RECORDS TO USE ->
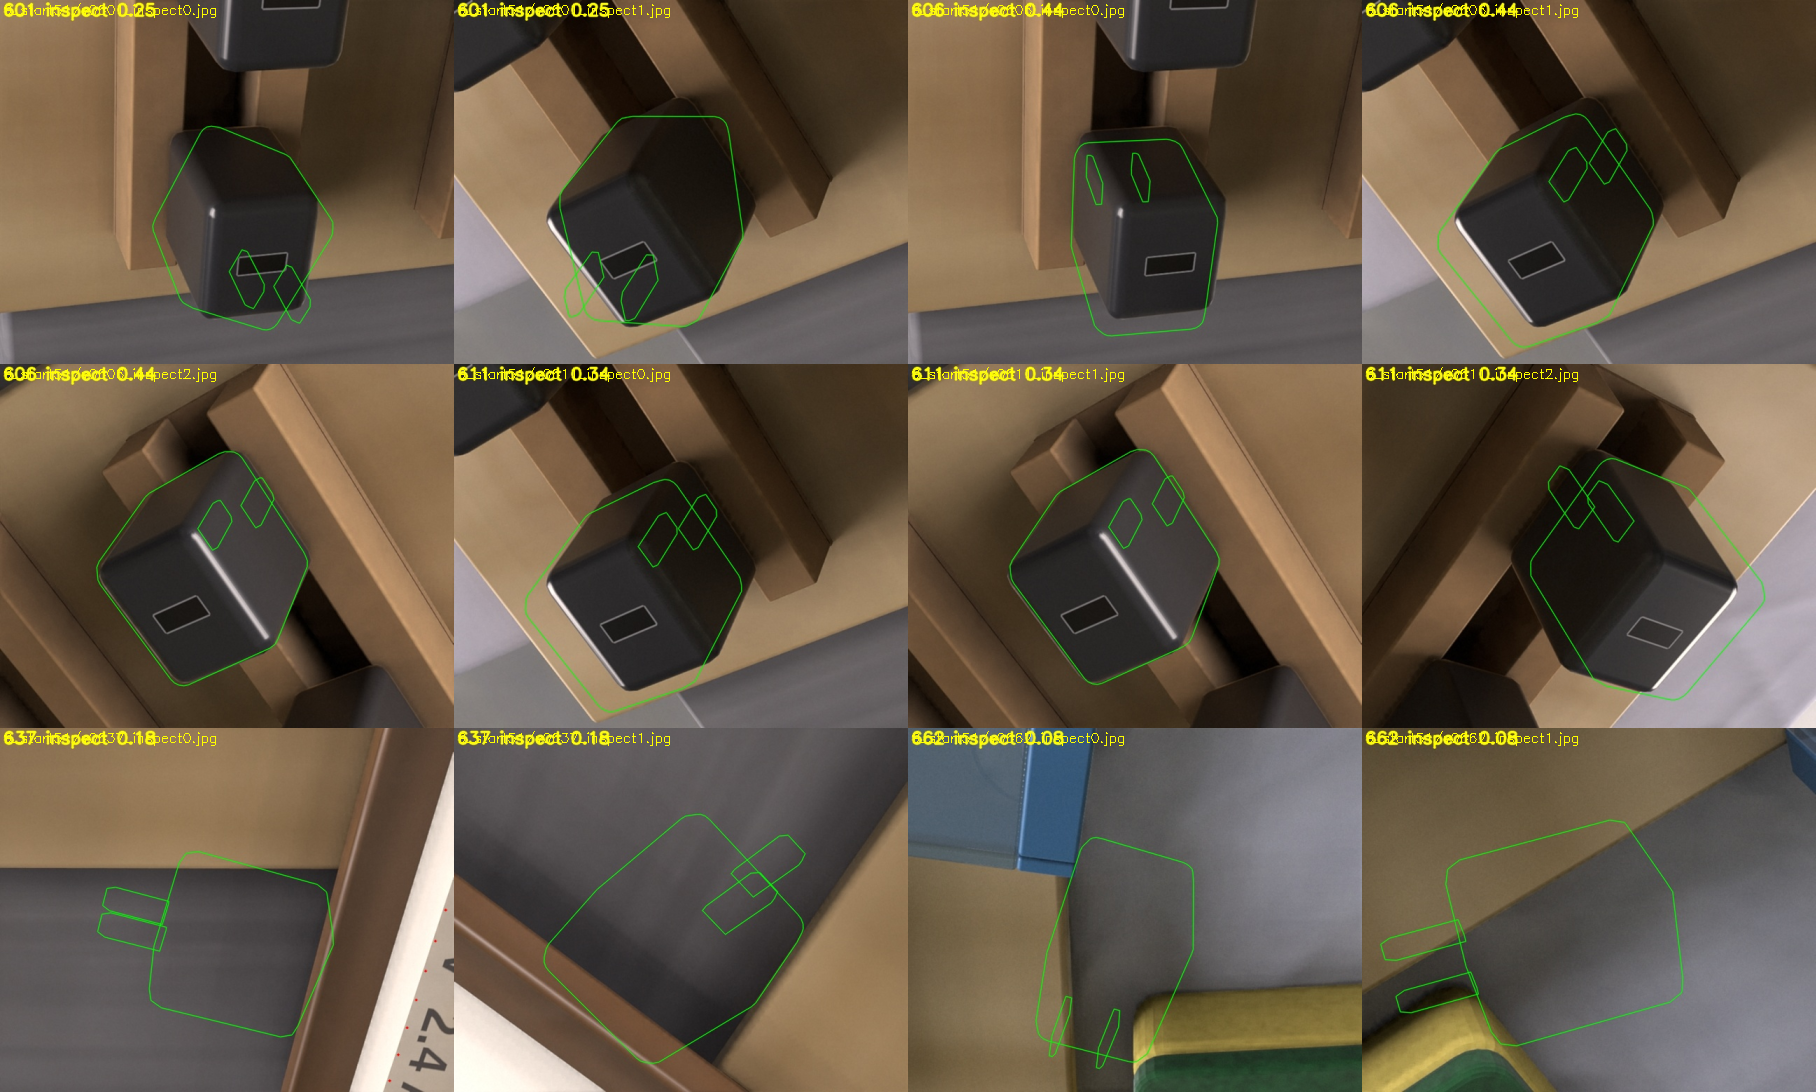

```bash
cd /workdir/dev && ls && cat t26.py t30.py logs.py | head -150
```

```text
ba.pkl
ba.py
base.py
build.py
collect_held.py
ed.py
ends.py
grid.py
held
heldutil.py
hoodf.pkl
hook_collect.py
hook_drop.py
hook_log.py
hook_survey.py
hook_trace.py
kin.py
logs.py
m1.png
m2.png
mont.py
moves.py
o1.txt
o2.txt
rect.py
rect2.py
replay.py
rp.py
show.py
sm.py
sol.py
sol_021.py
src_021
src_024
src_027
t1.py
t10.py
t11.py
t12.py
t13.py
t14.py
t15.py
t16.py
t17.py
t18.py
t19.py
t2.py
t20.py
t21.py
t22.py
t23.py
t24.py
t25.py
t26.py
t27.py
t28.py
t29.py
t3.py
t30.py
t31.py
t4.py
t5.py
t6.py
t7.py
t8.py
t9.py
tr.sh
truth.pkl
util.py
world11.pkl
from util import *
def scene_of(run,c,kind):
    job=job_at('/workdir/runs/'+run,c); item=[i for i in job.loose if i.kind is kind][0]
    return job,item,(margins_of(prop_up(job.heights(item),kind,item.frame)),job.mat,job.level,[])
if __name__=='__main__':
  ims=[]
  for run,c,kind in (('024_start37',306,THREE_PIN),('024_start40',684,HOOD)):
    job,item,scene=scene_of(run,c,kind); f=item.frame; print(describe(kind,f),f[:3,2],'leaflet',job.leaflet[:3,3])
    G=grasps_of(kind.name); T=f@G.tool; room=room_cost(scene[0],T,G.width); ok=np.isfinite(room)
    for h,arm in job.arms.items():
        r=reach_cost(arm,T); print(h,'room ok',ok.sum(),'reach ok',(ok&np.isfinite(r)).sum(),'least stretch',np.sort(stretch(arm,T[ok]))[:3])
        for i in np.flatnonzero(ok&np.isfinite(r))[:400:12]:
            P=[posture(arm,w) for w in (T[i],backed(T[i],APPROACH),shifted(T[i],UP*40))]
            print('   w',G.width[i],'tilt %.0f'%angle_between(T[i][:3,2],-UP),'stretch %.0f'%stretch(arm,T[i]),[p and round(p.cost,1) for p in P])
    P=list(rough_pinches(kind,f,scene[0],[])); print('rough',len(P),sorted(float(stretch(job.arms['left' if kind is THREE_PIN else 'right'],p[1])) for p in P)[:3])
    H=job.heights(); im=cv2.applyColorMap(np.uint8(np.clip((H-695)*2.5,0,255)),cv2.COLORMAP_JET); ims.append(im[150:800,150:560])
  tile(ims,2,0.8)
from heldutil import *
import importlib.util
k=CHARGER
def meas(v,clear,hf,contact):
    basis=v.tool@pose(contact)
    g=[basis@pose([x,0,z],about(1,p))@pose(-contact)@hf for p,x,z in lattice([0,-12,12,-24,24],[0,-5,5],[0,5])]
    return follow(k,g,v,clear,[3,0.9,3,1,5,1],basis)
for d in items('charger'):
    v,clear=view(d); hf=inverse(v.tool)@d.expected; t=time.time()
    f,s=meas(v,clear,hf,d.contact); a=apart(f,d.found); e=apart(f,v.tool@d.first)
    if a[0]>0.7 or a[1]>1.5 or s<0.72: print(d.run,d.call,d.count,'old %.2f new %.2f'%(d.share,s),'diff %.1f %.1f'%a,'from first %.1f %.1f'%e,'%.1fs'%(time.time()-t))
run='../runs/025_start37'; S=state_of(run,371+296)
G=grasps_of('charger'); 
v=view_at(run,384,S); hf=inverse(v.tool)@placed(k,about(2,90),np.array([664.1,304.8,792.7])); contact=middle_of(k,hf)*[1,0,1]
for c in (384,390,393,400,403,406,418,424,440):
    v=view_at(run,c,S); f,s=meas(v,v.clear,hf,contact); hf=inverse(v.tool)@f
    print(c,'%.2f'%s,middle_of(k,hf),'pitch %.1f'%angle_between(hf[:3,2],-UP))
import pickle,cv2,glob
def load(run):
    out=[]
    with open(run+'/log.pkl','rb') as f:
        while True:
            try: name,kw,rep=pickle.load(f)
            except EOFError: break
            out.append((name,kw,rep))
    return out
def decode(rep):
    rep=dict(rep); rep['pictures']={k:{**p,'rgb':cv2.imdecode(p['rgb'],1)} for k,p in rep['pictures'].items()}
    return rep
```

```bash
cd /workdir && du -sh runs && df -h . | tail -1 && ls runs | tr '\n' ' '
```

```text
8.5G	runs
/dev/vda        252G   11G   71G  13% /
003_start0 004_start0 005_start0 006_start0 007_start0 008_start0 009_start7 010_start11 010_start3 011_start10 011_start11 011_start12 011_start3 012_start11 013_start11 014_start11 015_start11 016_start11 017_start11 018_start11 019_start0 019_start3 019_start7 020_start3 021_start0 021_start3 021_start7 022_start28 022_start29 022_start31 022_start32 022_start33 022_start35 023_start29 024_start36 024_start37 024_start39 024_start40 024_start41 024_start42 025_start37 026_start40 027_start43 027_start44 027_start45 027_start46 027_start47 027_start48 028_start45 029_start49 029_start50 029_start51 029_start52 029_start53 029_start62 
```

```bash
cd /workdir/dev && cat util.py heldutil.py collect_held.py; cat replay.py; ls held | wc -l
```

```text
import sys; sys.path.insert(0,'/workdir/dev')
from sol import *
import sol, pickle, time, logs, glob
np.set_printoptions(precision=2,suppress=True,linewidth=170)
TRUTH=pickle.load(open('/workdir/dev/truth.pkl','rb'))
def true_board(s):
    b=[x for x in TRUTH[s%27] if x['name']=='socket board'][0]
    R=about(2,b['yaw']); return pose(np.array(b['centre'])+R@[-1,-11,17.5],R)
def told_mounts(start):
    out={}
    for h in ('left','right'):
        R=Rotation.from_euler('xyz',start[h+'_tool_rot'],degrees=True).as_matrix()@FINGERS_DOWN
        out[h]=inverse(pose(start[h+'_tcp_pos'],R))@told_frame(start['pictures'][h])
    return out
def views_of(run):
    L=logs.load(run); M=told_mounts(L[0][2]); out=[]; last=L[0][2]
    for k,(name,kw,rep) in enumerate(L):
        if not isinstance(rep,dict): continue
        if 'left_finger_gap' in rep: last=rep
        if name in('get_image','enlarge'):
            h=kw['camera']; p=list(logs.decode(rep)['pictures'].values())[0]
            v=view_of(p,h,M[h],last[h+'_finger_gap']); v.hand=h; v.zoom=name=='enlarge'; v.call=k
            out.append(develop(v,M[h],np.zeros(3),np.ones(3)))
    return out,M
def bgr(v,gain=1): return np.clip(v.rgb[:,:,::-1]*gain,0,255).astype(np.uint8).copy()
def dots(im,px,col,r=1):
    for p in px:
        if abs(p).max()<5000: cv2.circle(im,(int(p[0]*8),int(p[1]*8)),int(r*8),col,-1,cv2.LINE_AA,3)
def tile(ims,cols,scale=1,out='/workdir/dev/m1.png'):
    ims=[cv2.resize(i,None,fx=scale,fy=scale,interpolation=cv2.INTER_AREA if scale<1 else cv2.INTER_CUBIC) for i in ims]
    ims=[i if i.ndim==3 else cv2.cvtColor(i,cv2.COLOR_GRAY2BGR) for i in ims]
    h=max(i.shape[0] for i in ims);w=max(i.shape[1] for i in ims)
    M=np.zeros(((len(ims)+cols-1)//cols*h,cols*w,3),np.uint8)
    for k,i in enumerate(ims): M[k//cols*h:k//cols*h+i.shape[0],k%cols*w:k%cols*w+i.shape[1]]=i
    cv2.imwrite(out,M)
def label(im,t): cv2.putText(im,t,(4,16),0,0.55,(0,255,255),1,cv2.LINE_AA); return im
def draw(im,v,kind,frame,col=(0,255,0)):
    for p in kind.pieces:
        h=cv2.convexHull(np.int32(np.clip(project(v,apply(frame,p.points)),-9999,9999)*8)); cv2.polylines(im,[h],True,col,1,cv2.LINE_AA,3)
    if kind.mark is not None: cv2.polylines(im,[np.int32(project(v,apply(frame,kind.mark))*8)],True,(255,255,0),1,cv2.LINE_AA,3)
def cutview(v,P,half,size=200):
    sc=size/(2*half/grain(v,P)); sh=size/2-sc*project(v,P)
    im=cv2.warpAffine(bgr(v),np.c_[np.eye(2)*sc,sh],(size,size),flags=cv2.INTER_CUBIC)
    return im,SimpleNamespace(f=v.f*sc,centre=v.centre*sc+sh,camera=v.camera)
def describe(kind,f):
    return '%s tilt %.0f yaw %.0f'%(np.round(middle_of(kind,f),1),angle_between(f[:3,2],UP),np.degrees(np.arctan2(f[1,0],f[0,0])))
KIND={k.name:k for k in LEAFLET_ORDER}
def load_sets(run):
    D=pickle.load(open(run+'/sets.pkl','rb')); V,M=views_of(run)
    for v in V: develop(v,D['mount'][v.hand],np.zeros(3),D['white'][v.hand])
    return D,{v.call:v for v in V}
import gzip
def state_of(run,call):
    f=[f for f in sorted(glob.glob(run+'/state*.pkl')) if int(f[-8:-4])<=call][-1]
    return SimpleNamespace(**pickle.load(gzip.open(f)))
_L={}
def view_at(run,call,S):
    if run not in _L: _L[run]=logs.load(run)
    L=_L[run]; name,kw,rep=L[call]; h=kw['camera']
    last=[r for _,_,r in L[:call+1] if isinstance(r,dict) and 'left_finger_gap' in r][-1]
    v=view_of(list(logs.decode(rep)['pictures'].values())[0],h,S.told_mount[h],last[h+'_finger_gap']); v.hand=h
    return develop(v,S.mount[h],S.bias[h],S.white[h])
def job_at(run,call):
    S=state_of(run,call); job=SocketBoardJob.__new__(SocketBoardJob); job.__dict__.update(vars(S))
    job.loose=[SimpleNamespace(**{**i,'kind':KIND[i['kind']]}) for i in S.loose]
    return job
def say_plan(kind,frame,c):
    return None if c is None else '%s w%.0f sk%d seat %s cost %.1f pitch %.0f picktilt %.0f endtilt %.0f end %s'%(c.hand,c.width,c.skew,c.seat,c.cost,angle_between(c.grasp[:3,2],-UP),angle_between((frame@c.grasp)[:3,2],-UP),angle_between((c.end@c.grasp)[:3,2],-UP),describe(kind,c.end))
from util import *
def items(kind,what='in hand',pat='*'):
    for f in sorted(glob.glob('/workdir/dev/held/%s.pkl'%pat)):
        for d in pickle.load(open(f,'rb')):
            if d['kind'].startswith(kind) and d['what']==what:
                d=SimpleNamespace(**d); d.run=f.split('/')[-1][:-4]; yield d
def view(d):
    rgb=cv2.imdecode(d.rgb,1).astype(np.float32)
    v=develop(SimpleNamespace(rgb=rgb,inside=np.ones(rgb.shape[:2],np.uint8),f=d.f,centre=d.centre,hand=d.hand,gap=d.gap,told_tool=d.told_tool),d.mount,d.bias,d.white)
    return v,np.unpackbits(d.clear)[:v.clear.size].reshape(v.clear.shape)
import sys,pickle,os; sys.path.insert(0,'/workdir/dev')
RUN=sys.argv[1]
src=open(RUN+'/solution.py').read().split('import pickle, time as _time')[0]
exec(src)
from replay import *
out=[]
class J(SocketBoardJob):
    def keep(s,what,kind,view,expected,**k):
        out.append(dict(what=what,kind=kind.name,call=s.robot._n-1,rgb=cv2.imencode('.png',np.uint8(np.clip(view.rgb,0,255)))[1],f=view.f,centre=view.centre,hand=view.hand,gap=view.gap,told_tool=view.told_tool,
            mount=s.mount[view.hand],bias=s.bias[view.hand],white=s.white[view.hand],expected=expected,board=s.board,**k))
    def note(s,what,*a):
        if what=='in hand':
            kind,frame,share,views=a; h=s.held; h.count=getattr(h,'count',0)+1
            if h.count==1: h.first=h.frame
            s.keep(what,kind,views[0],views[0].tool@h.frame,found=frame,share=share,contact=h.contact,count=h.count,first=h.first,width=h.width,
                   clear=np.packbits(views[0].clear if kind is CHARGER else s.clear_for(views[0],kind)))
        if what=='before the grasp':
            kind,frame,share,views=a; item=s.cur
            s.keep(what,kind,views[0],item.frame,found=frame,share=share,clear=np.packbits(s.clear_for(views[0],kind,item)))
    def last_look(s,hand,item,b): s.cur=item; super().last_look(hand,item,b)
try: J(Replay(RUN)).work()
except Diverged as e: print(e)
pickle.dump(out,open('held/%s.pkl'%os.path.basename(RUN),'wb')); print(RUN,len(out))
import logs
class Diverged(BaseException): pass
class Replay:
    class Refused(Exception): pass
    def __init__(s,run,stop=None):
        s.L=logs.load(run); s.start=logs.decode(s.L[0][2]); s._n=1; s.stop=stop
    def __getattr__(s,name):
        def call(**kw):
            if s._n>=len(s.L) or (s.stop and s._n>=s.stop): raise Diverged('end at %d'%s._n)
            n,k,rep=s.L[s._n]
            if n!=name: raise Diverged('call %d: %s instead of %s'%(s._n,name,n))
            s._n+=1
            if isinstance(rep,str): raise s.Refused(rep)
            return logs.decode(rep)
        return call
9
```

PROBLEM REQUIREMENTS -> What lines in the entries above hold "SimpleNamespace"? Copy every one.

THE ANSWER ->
    return im,SimpleNamespace(f=v.f*sc,centre=v.centre*sc+sh,camera=v.camera)
    return SimpleNamespace(**pickle.load(gzip.open(f)))
    job.loose=[SimpleNamespace(**{**i,'kind':KIND[i['kind']]}) for i in S.loose]
                d=SimpleNamespace(**d); d.run=f.split('/')[-1][:-4]; yield d
    v=develop(SimpleNamespace(rgb=rgb,inside=np.ones(rgb.shape[:2],np.uint8),f=d.f,centre=d.centre,hand=d.hand,gap=d.gap,told_tool=d.told_tool),d.mount,d.bias,d.white)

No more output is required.